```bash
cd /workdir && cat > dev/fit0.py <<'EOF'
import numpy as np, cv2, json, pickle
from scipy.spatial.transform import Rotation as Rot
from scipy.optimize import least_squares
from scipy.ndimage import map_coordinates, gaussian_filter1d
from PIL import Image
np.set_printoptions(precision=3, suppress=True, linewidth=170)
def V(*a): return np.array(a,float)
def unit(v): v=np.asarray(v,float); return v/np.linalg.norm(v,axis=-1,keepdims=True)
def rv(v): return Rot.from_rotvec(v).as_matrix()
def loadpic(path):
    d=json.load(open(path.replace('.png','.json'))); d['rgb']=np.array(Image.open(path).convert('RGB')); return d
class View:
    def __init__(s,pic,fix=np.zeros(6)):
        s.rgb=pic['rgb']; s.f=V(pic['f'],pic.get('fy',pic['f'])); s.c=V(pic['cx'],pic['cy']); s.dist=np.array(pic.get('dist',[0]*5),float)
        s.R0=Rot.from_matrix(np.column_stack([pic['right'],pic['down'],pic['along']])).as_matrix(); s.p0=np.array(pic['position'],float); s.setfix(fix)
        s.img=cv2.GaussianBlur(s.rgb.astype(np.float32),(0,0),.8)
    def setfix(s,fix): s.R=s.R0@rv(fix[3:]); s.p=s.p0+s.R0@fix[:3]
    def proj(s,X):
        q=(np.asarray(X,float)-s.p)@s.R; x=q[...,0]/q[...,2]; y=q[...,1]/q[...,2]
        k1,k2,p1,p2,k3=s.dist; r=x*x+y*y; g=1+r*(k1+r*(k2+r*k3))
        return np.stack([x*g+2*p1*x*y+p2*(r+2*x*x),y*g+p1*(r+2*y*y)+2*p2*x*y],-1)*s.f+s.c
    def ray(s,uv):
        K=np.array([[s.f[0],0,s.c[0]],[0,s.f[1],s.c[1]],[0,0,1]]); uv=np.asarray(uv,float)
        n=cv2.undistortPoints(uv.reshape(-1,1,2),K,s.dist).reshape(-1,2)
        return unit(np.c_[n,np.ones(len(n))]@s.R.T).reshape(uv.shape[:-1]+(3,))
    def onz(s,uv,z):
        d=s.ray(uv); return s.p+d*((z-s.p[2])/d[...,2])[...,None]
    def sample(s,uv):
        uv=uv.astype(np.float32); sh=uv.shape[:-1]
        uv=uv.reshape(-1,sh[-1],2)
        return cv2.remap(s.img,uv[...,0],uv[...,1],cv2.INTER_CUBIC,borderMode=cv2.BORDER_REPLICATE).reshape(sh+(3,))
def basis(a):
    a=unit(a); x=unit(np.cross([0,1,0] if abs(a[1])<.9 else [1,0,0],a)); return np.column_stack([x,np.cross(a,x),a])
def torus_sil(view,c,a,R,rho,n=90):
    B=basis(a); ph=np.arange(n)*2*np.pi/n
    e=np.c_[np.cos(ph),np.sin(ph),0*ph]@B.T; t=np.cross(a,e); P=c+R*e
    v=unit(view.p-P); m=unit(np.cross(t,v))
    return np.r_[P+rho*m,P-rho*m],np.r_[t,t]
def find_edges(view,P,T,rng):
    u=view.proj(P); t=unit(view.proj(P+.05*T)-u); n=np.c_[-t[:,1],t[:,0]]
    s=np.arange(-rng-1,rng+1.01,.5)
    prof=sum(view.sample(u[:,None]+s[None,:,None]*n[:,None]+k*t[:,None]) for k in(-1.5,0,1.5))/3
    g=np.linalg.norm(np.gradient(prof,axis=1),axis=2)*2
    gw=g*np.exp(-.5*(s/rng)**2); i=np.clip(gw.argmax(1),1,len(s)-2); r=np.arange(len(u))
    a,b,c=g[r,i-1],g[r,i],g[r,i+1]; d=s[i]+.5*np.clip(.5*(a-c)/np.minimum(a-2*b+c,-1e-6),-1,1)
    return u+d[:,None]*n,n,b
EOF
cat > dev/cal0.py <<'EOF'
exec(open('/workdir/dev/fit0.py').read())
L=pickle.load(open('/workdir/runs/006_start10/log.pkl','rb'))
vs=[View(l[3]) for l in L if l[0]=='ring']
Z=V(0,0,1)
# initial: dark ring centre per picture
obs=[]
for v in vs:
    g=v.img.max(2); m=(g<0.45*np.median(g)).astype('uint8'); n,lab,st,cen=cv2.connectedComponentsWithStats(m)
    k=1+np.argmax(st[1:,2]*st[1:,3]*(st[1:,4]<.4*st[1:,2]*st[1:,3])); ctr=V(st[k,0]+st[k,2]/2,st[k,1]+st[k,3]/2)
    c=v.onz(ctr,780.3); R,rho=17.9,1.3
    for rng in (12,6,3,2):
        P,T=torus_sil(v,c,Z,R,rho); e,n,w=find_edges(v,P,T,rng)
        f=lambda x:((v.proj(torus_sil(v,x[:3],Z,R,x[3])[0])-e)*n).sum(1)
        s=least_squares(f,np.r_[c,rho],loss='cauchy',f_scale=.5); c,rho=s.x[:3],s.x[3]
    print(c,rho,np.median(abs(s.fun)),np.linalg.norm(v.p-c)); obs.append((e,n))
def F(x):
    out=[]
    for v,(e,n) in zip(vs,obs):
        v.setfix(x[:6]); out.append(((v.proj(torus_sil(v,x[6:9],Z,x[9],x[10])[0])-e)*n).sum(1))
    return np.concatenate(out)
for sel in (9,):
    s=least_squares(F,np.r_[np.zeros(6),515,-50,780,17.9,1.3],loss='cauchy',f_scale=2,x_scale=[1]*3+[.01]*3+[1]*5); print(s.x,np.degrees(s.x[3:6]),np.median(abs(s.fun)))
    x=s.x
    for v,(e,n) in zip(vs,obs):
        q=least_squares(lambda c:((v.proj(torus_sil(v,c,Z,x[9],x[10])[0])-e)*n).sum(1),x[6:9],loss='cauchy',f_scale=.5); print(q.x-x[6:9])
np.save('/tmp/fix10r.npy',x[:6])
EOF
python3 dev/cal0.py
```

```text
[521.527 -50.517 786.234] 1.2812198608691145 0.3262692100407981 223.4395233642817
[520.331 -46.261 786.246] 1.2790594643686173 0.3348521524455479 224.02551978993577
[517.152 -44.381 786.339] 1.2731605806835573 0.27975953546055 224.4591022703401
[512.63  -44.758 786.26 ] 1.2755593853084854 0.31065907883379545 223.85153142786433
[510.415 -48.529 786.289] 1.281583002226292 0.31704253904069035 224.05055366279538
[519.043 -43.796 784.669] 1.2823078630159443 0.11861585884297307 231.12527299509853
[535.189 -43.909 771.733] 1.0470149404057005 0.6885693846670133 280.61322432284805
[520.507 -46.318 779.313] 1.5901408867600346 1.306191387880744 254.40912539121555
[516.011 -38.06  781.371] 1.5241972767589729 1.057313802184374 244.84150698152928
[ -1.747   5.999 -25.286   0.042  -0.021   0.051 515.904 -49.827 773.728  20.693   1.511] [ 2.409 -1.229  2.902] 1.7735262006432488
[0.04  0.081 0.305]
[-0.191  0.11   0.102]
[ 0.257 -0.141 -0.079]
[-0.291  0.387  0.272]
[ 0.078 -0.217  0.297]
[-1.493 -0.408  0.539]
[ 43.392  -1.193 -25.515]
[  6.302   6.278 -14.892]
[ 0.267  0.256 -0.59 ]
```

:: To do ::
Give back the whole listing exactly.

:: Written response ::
```bash
cd /workdir && cat > dev/fit0.py <<'EOF'
import numpy as np, cv2, json, pickle
from scipy.spatial.transform import Rotation as Rot
from scipy.optimize import least_squares
from scipy.ndimage import map_coordinates, gaussian_filter1d
from PIL import Image
np.set_printoptions(precision=3, suppress=True, linewidth=170)
def V(*a): return np.array(a,float)
def unit(v): v=np.asarray(v,float); return v/np.linalg.norm(v,axis=-1,keepdims=True)
def rv(v): return Rot.from_rotvec(v).as_matrix()
def loadpic(path):
    d=json.load(open(path.replace('.png','.json'))); d['rgb']=np.array(Image.open(path).convert('RGB')); return d
class View:
    def __init__(s,pic,fix=np.zeros(6)):
        s.rgb=pic['rgb']; s.f=V(pic['f'],pic.get('fy',pic['f'])); s.c=V(pic['cx'],pic['cy']); s.dist=np.array(pic.get('dist',[0]*5),float)
        s.R0=Rot.from_matrix(np.column_stack([pic['right'],pic['down'],pic['along']])).as_matrix(); s.p0=np.array(pic['position'],float); s.setfix(fix)
        s.img=cv2.GaussianBlur(s.rgb.astype(np.float32),(0,0),.8)
    def setfix(s,fix): s.R=s.R0@rv(fix[3:]); s.p=s.p0+s.R0@fix[:3]
    def proj(s,X):
        q=(np.asarray(X,float)-s.p)@s.R; x=q[...,0]/q[...,2]; y=q[...,1]/q[...,2]
        k1,k2,p1,p2,k3=s.dist; r=x*x+y*y; g=1+r*(k1+r*(k2+r*k3))
        return np.stack([x*g+2*p1*x*y+p2*(r+2*x*x),y*g+p1*(r+2*y*y)+2*p2*x*y],-1)*s.f+s.c
    def ray(s,uv):
        K=np.array([[s.f[0],0,s.c[0]],[0,s.f[1],s.c[1]],[0,0,1]]); uv=np.asarray(uv,float)
        n=cv2.undistortPoints(uv.reshape(-1,1,2),K,s.dist).reshape(-1,2)
        return unit(np.c_[n,np.ones(len(n))]@s.R.T).reshape(uv.shape[:-1]+(3,))
    def onz(s,uv,z):
        d=s.ray(uv); return s.p+d*((z-s.p[2])/d[...,2])[...,None]
    def sample(s,uv):
        uv=uv.astype(np.float32); sh=uv.shape[:-1]
        uv=uv.reshape(-1,sh[-1],2)
        return cv2.remap(s.img,uv[...,0],uv[...,1],cv2.INTER_CUBIC,borderMode=cv2.BORDER_REPLICATE).reshape(sh+(3,))
def basis(a):
    a=unit(a); x=unit(np.cross([0,1,0] if abs(a[1])<.9 else [1,0,0],a)); return np.column_stack([x,np.cross(a,x),a])
def torus_sil(view,c,a,R,rho,n=90):
    B=basis(a); ph=np.arange(n)*2*np.pi/n
    e=np.c_[np.cos(ph),np.sin(ph),0*ph]@B.T; t=np.cross(a,e); P=c+R*e
    v=unit(view.p-P); m=unit(np.cross(t,v))
    return np.r_[P+rho*m,P-rho*m],np.r_[t,t]
def find_edges(view,P,T,rng):
    u=view.proj(P); t=unit(view.proj(P+.05*T)-u); n=np.c_[-t[:,1],t[:,0]]
    s=np.arange(-rng-1,rng+1.01,.5)
    prof=sum(view.sample(u[:,None]+s[None,:,None]*n[:,None]+k*t[:,None]) for k in(-1.5,0,1.5))/3
    g=np.linalg.norm(np.gradient(prof,axis=1),axis=2)*2
    gw=g*np.exp(-.5*(s/rng)**2); i=np.clip(gw.argmax(1),1,len(s)-2); r=np.arange(len(u))
    a,b,c=g[r,i-1],g[r,i],g[r,i+1]; d=s[i]+.5*np.clip(.5*(a-c)/np.minimum(a-2*b+c,-1e-6),-1,1)
    return u+d[:,None]*n,n,b
EOF
cat > dev/cal0.py <<'EOF'
exec(open('/workdir/dev/fit0.py').read())
L=pickle.load(open('/workdir/runs/006_start10/log.pkl','rb'))
vs=[View(l[3]) for l in L if l[0]=='ring']
Z=V(0,0,1)
# initial: dark ring centre per picture
obs=[]
for v in vs:
    g=v.img.max(2); m=(g<0.45*np.median(g)).astype('uint8'); n,lab,st,cen=cv2.connectedComponentsWithStats(m)
    k=1+np.argmax(st[1:,2]*st[1:,3]*(st[1:,4]<.4*st[1:,2]*st[1:,3])); ctr=V(st[k,0]+st[k,2]/2,st[k,1]+st[k,3]/2)
    c=v.onz(ctr,780.3); R,rho=17.9,1.3
    for rng in (12,6,3,2):
        P,T=torus_sil(v,c,Z,R,rho); e,n,w=find_edges(v,P,T,rng)
        f=lambda x:((v.proj(torus_sil(v,x[:3],Z,R,x[3])[0])-e)*n).sum(1)
        s=least_squares(f,np.r_[c,rho],loss='cauchy',f_scale=.5); c,rho=s.x[:3],s.x[3]
    print(c,rho,np.median(abs(s.fun)),np.linalg.norm(v.p-c)); obs.append((e,n))
def F(x):
    out=[]
    for v,(e,n) in zip(vs,obs):
        v.setfix(x[:6]); out.append(((v.proj(torus_sil(v,x[6:9],Z,x[9],x[10])[0])-e)*n).sum(1))
    return np.concatenate(out)
for sel in (9,):
    s=least_squares(F,np.r_[np.zeros(6),515,-50,780,17.9,1.3],loss='cauchy',f_scale=2,x_scale=[1]*3+[.01]*3+[1]*5); print(s.x,np.degrees(s.x[3:6]),np.median(abs(s.fun)))
    x=s.x
    for v,(e,n) in zip(vs,obs):
        q=least_squares(lambda c:((v.proj(torus_sil(v,c,Z,x[9],x[10])[0])-e)*n).sum(1),x[6:9],loss='cauchy',f_scale=.5); print(q.x-x[6:9])
np.save('/tmp/fix10r.npy',x[:6])
EOF
python3 dev/cal0.py
```

```text
[521.527 -50.517 786.234] 1.2812198608691145 0.3262692100407981 223.4395233642817
[520.331 -46.261 786.246] 1.2790594643686173 0.3348521524455479 224.02551978993577
[517.152 -44.381 786.339] 1.2731605806835573 0.27975953546055 224.4591022703401
[512.63  -44.758 786.26 ] 1.2755593853084854 0.31065907883379545 223.85153142786433
[510.415 -48.529 786.289] 1.281583002226292 0.31704253904069035 224.05055366279538
[519.043 -43.796 784.669] 1.2823078630159443 0.11861585884297307 231.12527299509853
[535.189 -43.909 771.733] 1.0470149404057005 0.6885693846670133 280.61322432284805
[520.507 -46.318 779.313] 1.5901408867600346 1.306191387880744 254.40912539121555
[516.011 -38.06  781.371] 1.5241972767589729 1.057313802184374 244.84150698152928
[ -1.747   5.999 -25.286   0.042  -0.021   0.051 515.904 -49.827 773.728  20.693   1.511] [ 2.409 -1.229  2.902] 1.7735262006432488
[0.04  0.081 0.305]
[-0.191  0.11   0.102]
[ 0.257 -0.141 -0.079]
[-0.291  0.387  0.272]
[ 0.078 -0.217  0.297]
[-1.493 -0.408  0.539]
[ 43.392  -1.193 -25.515]
[  6.302   6.278 -14.892]
[ 0.267  0.256 -0.59 ]
```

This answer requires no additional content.